Tout dans cet album est marqué d’une empreinte vivifiante et épique. Les mélodies folkloriques ou les cœurs dans Hymne en sont un bon exemple. Comme chez leurs compatriotes de Windir, Kampfar sait trouver la mélodie qui sublime, qui transporte, qui rend un titre qui fait la différence entre une écriture calculée, conforme et celle qui vient des tripes. Parce que ce Mellom Skogkledde Aaser possède vraiment un côté émotionnel, naïf même, qu’on ne retrouve que peut dans les œuvres de Pagan Black Metal. C’est le cas des deux mélodies au sein de Valdogg qui parsème les assauts plus ténébreux. Il y a ce quelque chose de fin, sincère qui surnage de cette tornade de trémolos agressifs. Le son de guitare fait également beaucoup pour ce disque, il n’est pas trop incisif, juste ce qu’il faut pour porter d’excellent riffs entrainants et guerriers comme sur Valgalderkvad. De même, la batterie axe plutôt son jeu sur du mid-tempo, bien qu’on ait quelques accélérations et rythmique très soutenue comme sur Kledd I Brynje Og Smykket Blodorm, néanmoins maintenu par des éléments folklorique de toute beauté.

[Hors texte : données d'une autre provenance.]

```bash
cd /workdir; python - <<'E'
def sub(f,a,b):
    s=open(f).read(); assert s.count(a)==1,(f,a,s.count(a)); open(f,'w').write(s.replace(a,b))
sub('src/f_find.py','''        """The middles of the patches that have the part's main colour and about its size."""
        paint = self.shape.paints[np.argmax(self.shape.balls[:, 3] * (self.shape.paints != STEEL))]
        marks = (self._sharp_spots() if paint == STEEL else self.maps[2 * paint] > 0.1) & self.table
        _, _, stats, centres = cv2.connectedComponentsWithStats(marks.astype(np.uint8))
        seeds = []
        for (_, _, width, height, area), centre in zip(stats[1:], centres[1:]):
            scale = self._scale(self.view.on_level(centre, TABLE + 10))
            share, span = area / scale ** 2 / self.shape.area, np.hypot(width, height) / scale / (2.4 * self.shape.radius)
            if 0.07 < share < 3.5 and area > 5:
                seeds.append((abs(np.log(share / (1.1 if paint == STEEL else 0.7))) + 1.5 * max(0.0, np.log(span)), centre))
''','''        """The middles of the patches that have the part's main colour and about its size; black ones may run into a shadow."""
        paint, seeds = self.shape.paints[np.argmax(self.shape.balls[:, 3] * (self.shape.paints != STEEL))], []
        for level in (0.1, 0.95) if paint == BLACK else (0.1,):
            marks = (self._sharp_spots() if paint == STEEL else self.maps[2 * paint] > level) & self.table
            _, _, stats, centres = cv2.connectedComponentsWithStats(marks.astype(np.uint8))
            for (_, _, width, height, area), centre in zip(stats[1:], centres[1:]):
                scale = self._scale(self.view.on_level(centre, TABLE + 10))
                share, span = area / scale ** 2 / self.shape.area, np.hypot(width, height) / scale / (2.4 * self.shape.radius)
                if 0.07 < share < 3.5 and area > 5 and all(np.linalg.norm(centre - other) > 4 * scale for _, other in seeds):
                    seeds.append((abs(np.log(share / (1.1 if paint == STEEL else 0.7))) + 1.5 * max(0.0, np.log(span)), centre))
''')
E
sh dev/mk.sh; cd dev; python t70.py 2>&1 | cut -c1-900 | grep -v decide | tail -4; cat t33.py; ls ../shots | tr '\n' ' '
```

C’est sans doute là tout le talent de Kampfar sur ce premier album, c’est de jouer avec subtilité entre les passages agressifs, les moments de pure évasion, mais aussi de jongler avec habilité entre les éléments folkloriques et ceux électrique. Un vrai travail de funambule avec encore une fois Valdogg en parfaite illustration ou bien Hymne à la mélodie incroyable et où les cœurs viking font mouche. C’est puissant et adroit, un peu comme certains titres d’Enslaved qui arrivent à dégager ce sentiment d’exaltation et de ferveur comme touché par la grâce des dieux d’Asgard. Tout semble couler de source, de manière très naturelle comme sur le titre Bukkerferd par exemple, où les breaks entre les parties rapides et les moments d’accalmies (certains mid-tempo font presque penser à une sorte de rituel ou de procession) sont vraiment jouissifs, toujours portée par une ligne de guitare en général assez simple, mais d’un phrasé et d’une beauté qui impose le respect.
Nul besoin d’épiloguer d’avantage, Mellom Skogkledde Aaser, est un petit bijou de Pagan Black Metal. Il est traversé d’ambiances incroyables, d’une spontanéité et d’un naturel qui fait souvent trop défaut dans le genre, surtout actuellement. Avec ce premier album, Kampfar, tout comme Windir dans sa discographie, arrive à cristalliser à ce qui fera l’essence de ce genre, mais sans jamais aller dans les clichés, ni verser dans la musique faussement épique avec une multitude de notes éculées ou les chansons à boire. Un superbe album, tout court, et pourquoi pas un disque à écouter pour montrer que non, la musique Pagan / Folk, ne se résume pas à des beaufs avec des cornes à boire.